Red bolts shot from the frigate's roof, blasting the tentacle off course. "Ready the torpedoes!" yelled Ander over the blaring alarms. "Warp ready in sixty seconds," someone said; Ternet made a mental note.

 

The first torpedo fired in synchrony with two more tentacle flails. It slammed into the base of one, turning the nose of the frigate as a soul-wrenching cry filled the bridge. The second one, however, slammed against the hull, and there was a tearing of metal as it dragged out a scar before gunfire burnt it apart. More tentacles were approaching fast, and it was all the crew could do to keep them at bay.

 

"There!" said Lucien suddenly. "That's the Traveller's ship!"

 

Ternet followed their outstretched hand - it took them a second to spot the tiny black dot whizzing around beneath the belly of the vine-encased leviathan. "They're behind all this...Crew!" Ternet exclaimed. "Get a lock on that ship! Open fire!"

 

The crew fired on the ship with much more enthusiasm, and the tentacles began to curl back in towards it, forming a cage to protect it. Whoever they were, they were important to this crazy plant, and that was an advantage.

 

"Twenty seconds till warp!" Ternet's strategy had put the leviathan on the defensive, and it raised up tentacles to shield itself from the vigorous gunfire.
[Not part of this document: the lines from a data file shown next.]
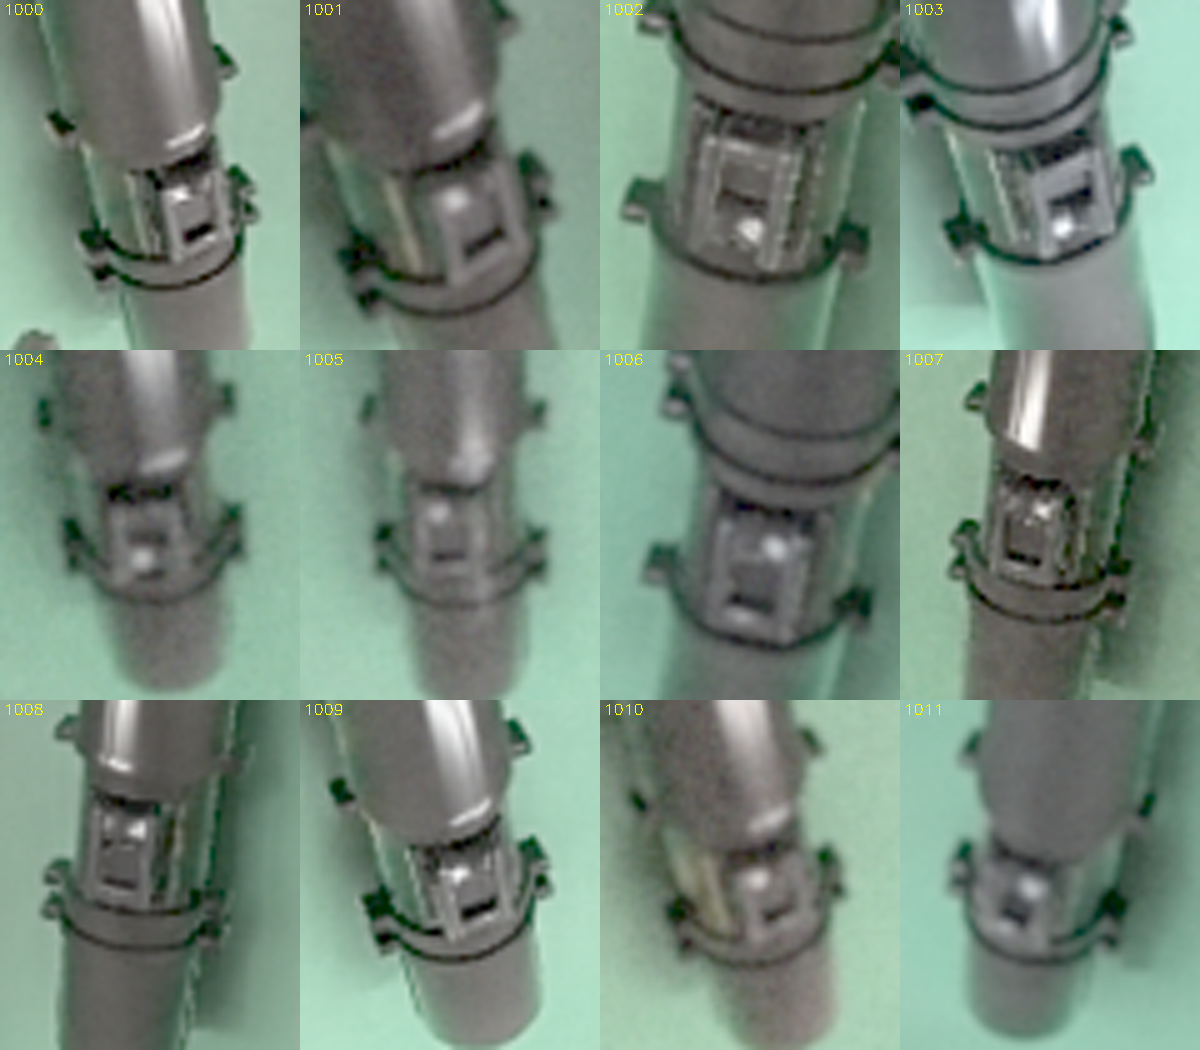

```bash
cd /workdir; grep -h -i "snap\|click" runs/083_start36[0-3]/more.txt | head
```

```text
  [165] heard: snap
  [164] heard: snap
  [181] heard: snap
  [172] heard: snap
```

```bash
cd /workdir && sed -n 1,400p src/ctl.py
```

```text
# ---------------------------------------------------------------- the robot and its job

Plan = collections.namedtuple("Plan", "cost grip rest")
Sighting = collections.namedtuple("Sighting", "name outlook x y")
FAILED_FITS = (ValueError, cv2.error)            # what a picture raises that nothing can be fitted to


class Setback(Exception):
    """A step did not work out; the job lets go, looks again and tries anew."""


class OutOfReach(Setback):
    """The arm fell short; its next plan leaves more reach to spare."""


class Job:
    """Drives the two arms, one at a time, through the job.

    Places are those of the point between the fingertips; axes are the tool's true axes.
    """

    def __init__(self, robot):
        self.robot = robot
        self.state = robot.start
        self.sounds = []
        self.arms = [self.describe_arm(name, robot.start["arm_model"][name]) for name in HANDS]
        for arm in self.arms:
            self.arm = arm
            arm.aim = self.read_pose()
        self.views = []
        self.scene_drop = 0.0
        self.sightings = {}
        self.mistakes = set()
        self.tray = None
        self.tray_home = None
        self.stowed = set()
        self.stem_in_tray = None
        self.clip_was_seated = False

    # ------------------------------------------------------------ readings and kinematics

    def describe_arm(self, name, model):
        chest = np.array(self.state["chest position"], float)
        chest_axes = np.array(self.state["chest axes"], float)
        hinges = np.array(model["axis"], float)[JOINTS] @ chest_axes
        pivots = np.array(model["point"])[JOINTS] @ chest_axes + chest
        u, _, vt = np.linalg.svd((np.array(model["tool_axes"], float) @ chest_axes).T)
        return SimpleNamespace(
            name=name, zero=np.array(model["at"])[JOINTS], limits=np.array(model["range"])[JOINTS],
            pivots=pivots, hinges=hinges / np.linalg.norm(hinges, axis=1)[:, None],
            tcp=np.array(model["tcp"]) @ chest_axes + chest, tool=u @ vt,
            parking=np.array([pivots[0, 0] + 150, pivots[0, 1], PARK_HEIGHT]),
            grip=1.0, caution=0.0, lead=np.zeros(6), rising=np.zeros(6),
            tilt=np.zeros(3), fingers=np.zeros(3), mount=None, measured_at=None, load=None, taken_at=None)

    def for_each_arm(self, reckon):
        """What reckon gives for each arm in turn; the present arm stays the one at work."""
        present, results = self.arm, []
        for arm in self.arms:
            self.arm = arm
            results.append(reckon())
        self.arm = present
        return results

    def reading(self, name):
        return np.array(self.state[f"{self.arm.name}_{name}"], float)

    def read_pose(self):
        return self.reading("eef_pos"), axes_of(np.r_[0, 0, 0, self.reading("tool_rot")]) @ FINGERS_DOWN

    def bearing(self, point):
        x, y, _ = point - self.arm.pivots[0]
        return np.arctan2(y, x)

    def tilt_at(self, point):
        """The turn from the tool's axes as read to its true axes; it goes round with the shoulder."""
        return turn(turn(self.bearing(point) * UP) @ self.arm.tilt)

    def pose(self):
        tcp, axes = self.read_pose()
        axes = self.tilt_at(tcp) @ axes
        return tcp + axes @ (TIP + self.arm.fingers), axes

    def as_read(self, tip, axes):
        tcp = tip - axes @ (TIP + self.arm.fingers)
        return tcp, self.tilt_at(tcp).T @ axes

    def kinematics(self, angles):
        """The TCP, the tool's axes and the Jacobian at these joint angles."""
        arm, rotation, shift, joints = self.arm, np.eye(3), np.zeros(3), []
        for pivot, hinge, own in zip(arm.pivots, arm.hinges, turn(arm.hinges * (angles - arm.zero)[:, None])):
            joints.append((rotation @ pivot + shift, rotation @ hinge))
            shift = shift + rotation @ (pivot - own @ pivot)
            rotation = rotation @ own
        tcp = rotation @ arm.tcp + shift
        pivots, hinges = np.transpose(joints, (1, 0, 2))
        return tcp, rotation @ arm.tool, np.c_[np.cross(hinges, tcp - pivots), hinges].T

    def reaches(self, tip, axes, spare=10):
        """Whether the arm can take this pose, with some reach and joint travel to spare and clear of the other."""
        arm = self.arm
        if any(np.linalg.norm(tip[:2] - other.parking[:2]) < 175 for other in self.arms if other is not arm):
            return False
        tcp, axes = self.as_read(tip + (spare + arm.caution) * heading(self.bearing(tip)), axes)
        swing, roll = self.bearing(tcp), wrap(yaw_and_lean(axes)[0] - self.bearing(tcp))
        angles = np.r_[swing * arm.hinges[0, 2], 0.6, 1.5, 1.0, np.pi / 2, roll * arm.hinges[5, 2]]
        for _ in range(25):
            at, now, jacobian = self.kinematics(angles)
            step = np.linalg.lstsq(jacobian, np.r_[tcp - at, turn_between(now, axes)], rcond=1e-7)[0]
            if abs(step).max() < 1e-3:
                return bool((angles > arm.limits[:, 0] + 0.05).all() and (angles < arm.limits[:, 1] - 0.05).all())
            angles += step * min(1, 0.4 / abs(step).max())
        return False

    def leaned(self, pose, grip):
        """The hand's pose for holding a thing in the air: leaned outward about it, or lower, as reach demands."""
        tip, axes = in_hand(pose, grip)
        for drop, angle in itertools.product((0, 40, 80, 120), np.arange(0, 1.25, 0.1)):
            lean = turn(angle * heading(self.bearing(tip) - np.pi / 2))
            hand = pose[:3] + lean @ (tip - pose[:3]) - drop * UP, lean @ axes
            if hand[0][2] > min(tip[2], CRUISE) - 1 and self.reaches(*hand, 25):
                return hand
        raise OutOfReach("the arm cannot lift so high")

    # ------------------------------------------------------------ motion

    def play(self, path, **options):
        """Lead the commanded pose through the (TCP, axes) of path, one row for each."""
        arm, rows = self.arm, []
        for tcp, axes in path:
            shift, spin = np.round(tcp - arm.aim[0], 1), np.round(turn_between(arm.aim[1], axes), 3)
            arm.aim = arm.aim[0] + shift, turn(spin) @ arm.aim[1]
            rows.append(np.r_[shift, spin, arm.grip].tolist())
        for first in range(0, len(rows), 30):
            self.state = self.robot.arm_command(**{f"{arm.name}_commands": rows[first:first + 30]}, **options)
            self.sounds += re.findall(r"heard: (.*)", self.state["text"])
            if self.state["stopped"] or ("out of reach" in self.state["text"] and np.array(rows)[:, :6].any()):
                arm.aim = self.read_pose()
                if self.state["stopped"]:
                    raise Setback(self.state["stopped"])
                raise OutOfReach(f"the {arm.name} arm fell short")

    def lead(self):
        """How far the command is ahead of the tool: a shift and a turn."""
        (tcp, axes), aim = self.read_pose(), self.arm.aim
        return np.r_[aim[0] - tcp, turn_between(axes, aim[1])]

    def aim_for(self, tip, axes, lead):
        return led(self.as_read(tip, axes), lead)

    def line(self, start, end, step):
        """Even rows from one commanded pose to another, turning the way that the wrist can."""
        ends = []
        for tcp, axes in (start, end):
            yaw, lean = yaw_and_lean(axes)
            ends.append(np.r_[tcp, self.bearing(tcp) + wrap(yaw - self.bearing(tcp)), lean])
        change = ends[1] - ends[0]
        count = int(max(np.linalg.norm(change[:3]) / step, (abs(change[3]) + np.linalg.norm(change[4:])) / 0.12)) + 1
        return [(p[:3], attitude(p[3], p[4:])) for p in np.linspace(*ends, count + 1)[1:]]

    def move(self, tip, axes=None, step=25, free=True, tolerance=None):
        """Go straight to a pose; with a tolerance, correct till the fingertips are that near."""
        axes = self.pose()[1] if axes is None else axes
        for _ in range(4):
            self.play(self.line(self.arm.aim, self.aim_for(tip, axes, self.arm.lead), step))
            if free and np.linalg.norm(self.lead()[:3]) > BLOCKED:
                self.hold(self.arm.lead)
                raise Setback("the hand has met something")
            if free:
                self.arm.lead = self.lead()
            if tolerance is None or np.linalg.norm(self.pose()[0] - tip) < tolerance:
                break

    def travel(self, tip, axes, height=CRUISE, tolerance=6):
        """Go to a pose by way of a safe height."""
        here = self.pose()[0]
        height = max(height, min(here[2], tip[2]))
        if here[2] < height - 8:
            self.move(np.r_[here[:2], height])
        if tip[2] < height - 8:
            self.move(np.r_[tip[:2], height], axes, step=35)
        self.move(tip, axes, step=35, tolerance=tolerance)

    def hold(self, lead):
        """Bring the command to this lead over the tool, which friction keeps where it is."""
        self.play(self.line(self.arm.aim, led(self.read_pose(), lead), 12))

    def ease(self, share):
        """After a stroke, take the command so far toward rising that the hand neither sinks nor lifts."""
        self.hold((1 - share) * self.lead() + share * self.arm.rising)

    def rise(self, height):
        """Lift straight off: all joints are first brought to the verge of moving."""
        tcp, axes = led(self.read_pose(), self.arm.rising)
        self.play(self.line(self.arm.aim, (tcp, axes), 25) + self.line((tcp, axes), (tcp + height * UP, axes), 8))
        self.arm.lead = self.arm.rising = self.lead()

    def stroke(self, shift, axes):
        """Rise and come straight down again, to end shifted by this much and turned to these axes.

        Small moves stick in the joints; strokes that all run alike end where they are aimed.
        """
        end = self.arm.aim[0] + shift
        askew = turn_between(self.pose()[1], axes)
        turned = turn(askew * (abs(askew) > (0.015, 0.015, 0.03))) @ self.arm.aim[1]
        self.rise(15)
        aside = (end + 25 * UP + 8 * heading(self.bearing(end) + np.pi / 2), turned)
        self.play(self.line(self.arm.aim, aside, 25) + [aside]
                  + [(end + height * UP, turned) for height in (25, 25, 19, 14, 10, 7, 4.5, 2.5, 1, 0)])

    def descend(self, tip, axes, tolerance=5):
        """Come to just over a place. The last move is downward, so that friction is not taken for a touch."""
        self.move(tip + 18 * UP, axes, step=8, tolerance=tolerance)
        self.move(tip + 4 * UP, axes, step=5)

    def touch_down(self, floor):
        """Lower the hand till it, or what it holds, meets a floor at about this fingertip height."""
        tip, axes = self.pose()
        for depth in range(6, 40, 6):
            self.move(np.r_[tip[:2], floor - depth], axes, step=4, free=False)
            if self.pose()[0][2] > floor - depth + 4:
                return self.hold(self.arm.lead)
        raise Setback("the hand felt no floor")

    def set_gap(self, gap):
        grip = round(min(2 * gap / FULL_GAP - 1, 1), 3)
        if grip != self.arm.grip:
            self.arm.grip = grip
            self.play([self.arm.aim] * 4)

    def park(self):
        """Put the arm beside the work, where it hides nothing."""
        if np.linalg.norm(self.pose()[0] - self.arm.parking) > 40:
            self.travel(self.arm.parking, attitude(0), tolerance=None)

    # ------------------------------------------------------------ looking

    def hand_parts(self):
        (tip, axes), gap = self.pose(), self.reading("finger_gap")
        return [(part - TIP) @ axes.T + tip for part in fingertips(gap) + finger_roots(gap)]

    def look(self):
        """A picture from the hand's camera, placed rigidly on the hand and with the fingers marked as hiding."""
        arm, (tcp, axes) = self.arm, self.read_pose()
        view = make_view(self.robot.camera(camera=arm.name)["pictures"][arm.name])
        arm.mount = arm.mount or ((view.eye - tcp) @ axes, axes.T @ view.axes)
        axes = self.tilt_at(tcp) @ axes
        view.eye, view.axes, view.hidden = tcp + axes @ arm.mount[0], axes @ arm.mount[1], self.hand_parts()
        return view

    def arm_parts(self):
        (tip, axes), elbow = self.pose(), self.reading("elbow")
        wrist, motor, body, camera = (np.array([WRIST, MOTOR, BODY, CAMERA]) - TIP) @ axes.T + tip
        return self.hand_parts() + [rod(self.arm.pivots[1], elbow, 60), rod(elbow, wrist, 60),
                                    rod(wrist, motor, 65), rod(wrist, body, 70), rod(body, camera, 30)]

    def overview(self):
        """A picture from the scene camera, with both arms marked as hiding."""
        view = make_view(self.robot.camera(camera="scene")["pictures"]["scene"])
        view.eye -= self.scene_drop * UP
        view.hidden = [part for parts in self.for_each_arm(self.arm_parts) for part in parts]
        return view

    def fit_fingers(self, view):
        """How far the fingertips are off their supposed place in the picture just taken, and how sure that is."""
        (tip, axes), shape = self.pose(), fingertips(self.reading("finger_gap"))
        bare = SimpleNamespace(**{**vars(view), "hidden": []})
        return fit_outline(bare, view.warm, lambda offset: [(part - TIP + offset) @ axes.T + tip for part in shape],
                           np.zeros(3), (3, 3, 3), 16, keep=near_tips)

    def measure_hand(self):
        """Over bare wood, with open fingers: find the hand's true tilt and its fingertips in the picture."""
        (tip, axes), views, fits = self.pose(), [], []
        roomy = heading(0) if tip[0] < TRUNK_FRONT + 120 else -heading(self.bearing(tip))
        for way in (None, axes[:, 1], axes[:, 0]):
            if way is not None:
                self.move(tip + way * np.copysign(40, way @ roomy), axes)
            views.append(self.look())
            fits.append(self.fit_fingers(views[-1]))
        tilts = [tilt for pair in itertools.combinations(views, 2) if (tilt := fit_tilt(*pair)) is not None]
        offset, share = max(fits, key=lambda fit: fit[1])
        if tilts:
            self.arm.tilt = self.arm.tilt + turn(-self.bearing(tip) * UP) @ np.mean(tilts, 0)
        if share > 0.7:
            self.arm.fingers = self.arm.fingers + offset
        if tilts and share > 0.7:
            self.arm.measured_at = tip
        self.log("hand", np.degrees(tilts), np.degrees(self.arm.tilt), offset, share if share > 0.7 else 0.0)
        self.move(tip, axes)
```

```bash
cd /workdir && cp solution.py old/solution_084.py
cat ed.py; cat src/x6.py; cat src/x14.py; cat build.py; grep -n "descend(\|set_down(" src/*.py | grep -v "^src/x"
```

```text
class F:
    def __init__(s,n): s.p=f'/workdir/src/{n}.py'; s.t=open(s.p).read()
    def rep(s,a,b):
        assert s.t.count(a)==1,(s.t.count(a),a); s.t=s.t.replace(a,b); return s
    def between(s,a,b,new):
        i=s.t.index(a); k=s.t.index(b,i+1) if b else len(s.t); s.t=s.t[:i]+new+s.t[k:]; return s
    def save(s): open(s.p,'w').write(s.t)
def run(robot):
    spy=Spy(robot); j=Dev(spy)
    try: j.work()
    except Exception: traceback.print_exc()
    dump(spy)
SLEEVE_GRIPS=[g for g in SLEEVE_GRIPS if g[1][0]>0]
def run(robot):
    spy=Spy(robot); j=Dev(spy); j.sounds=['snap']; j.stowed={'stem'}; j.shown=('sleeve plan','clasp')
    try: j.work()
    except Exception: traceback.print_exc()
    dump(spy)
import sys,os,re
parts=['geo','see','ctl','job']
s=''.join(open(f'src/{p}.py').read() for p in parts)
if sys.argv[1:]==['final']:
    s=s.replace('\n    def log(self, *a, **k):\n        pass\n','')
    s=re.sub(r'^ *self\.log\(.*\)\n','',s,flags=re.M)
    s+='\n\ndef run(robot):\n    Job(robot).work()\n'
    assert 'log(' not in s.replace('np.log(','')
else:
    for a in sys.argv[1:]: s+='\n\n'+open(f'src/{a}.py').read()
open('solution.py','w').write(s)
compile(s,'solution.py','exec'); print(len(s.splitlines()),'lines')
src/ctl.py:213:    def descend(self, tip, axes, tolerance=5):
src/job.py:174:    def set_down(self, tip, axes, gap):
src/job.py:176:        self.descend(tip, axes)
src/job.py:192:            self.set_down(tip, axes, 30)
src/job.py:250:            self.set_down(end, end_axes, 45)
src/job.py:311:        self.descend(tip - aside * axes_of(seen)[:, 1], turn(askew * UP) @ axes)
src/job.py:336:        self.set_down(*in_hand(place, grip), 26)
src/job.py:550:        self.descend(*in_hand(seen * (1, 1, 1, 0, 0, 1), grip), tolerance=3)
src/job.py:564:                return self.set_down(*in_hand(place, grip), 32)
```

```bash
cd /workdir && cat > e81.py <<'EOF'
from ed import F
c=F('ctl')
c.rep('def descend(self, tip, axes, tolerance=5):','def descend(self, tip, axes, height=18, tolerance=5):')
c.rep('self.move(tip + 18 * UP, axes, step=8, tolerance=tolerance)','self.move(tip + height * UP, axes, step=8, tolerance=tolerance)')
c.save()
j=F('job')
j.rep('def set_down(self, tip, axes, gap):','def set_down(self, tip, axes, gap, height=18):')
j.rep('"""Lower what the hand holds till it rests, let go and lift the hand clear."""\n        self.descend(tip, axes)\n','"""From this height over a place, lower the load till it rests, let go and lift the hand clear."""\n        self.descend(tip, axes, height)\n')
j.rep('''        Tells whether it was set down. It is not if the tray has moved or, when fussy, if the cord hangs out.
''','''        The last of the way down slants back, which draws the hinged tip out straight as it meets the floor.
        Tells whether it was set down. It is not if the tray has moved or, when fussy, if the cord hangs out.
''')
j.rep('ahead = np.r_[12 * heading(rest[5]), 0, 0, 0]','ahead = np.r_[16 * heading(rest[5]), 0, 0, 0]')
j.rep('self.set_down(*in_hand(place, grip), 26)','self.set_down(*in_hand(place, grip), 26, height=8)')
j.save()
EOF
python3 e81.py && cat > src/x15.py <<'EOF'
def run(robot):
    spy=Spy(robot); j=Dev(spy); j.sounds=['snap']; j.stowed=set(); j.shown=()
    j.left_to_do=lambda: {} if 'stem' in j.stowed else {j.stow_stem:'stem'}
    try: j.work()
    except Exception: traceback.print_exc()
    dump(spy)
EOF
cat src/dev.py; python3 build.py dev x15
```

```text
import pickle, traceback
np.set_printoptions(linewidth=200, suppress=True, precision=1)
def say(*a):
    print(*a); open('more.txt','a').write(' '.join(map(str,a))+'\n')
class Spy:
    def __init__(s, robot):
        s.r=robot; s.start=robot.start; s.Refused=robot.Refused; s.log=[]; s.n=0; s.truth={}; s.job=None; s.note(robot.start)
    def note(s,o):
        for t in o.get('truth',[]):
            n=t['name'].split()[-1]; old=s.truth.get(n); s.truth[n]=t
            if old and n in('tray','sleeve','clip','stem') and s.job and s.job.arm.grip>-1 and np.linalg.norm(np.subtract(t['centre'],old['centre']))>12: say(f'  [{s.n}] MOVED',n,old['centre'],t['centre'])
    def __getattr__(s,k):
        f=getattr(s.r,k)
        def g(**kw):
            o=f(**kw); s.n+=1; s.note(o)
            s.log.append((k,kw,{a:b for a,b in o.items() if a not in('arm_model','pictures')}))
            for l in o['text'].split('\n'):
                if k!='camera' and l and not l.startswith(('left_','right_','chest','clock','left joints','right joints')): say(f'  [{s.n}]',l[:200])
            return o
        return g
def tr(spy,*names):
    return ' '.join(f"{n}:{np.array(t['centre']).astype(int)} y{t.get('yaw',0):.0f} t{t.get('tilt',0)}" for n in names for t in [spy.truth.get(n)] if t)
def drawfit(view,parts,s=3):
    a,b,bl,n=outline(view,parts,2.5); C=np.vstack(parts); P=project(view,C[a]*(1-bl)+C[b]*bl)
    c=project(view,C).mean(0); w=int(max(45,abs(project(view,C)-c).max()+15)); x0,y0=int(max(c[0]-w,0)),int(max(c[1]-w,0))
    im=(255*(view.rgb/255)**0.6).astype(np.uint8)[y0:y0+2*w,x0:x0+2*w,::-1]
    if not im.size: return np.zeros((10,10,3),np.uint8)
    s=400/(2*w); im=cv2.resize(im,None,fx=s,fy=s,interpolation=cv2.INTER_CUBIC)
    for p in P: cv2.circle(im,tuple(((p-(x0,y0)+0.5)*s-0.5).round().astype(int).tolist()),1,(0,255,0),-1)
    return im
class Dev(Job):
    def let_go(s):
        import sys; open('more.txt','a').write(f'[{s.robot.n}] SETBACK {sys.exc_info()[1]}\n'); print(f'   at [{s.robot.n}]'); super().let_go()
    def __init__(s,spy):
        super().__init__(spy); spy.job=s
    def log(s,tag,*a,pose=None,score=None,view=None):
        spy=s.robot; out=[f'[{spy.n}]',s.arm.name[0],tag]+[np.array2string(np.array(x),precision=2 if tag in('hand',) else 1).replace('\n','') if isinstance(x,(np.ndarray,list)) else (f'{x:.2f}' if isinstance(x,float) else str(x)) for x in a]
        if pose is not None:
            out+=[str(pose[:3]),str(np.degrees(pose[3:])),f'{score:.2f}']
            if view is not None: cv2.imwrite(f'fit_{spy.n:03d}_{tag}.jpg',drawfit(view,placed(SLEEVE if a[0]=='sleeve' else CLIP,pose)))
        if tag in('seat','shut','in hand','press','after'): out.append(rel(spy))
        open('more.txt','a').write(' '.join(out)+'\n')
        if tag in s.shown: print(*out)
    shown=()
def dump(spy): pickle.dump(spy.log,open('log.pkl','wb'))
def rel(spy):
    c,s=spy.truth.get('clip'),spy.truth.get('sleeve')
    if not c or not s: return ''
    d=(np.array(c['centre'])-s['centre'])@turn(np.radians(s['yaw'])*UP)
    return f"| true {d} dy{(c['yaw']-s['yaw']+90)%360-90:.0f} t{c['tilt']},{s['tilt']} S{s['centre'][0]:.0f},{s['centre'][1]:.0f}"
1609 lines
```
A second torpedo was charging up.

 

"Ten seconds! Fire that thing now!" someone said, and the torpedo went spinning into the leviathan's side. It cried out again, and this time something went out of it - it seemed less like a weapon and more like an injured animal, being worked until the life drained out of it. The wailing grew quieter, but did not stop. Gently, the gunfire slowed.

 

"Five seconds to warp..."

 

The plant knew what was going on. In one last effort, the leviathan's skin was split down the side of its head, and out with star-coloured blood came innumerable tentacles, reaching as the song reached into their very souls...

 

...then the hyperdrive activated, and the frigate disappeared.

 

In absolute silence, every one of the crew looked out into that swirling abyss of light.

 

"Lucien," Ternet said at last. "Go check on Zed, and see what you can remember about that Traveller."

 

The Korvax looked at them for a long moment, then left.

 

The alarms had stopped blaring, and the lights had returned to white. There was a sad, sad smell in the air, and it took Ternet a while to realise that it came from themself.